Accounting guidance under GAAP defines fair value as the exchange price that would be received for an asset or paid to transfer a liability (an exit price) in the principal or most advantageous market for the asset or liability in an orderly transaction between market participants on the measurement date. This accounting guidance also establishes a fair value hierarchy, which requires an entity to maximize the use of observable inputs and minimize the use of unobservable inputs when measuring fair value.

 

The Company uses fair value measurements to record fair value adjustments to certain assets and liabilities. Securities available for sale are recorded at fair value on a recurring basis. Additionally, from time to time, the Company may be required to record at fair value other assets on a nonrecurring basis, such as impaired loans, loans held for sale and other real estate owned (foreclosed assets). These nonrecurring fair value adjustments typically involve application of lower of cost or market accounting or write-downs of individual assets.

 

Under fair value accounting guidance, assets and liabilities are grouped at fair value in three levels, based on the markets in which the assets and liabilities are traded and the reliability of the assumptions used to determine their fair values.
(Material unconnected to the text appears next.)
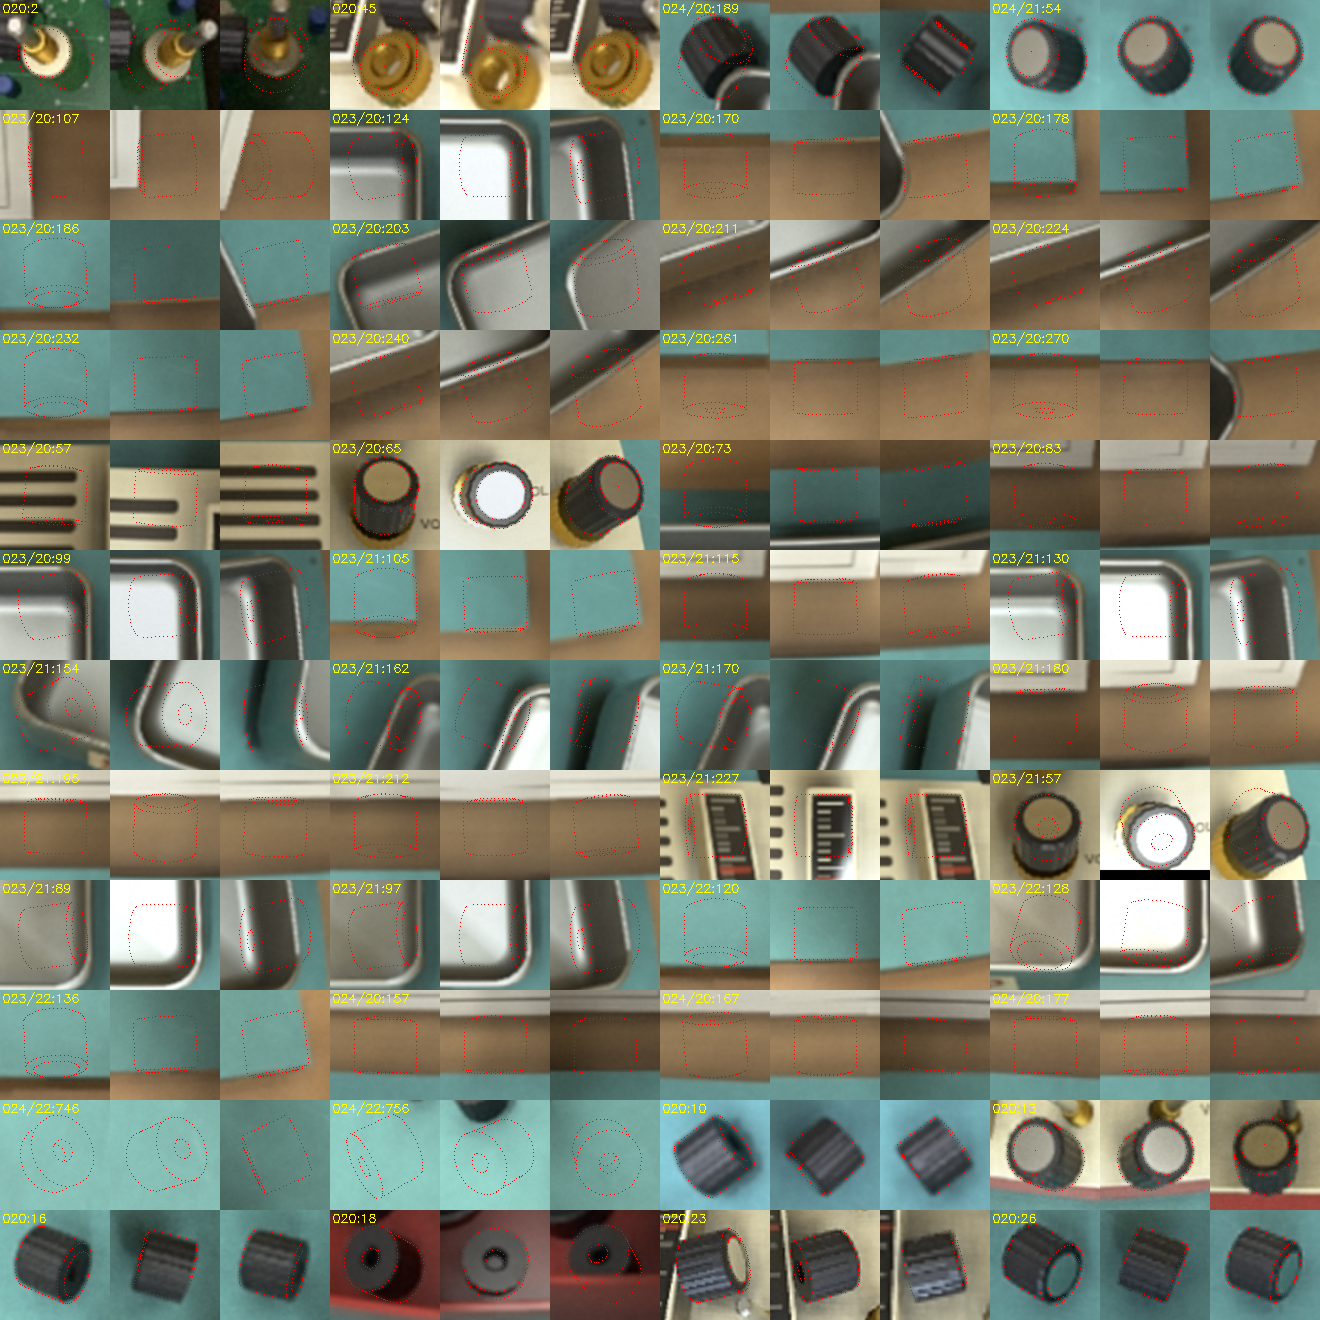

These hierarchy levels are:

 

Level 1 inputs – Unadjusted quoted prices in active markets for identical assets or liabilities that the entity has the ability to access at the measurement date.

 

Level 2 inputs – Inputs other than quoted prices included in Level 1 that are observable for the asset or liability, either directly or indirectly. These might include quoted prices for similar assets or liabilities in active markets, and inputs other than quoted prices that are observable for the asset or liability, such as interest rates and yield curves that are observable at commonly quoted intervals.

 

Level 3 inputs – Unobservable inputs for determining the fair values of assets or liabilities that reflect an entity’s own assumptions about the assumptions that market participants would use in pricing the assets or liabilities.

 

Below is a discussion on the Company’s assets measured at fair value on a recurring basis.

 

Investment Securities Available for Sale

Fair value measurement for investment securities available for sale is based on quoted prices from an independent pricing service. The fair value measurements consider observable data that may include present value of future cash flows, prepayment assumptions, credit loss assumptions and other factors. The Company classifies its investments in U.S. Treasury securities as Level 1 in the fair value hierarchy, and it classifies its investments in U.S. Government agencies securities and mortgage-backed securities issued or guaranteed by U.S. Government sponsored entities as Level 2.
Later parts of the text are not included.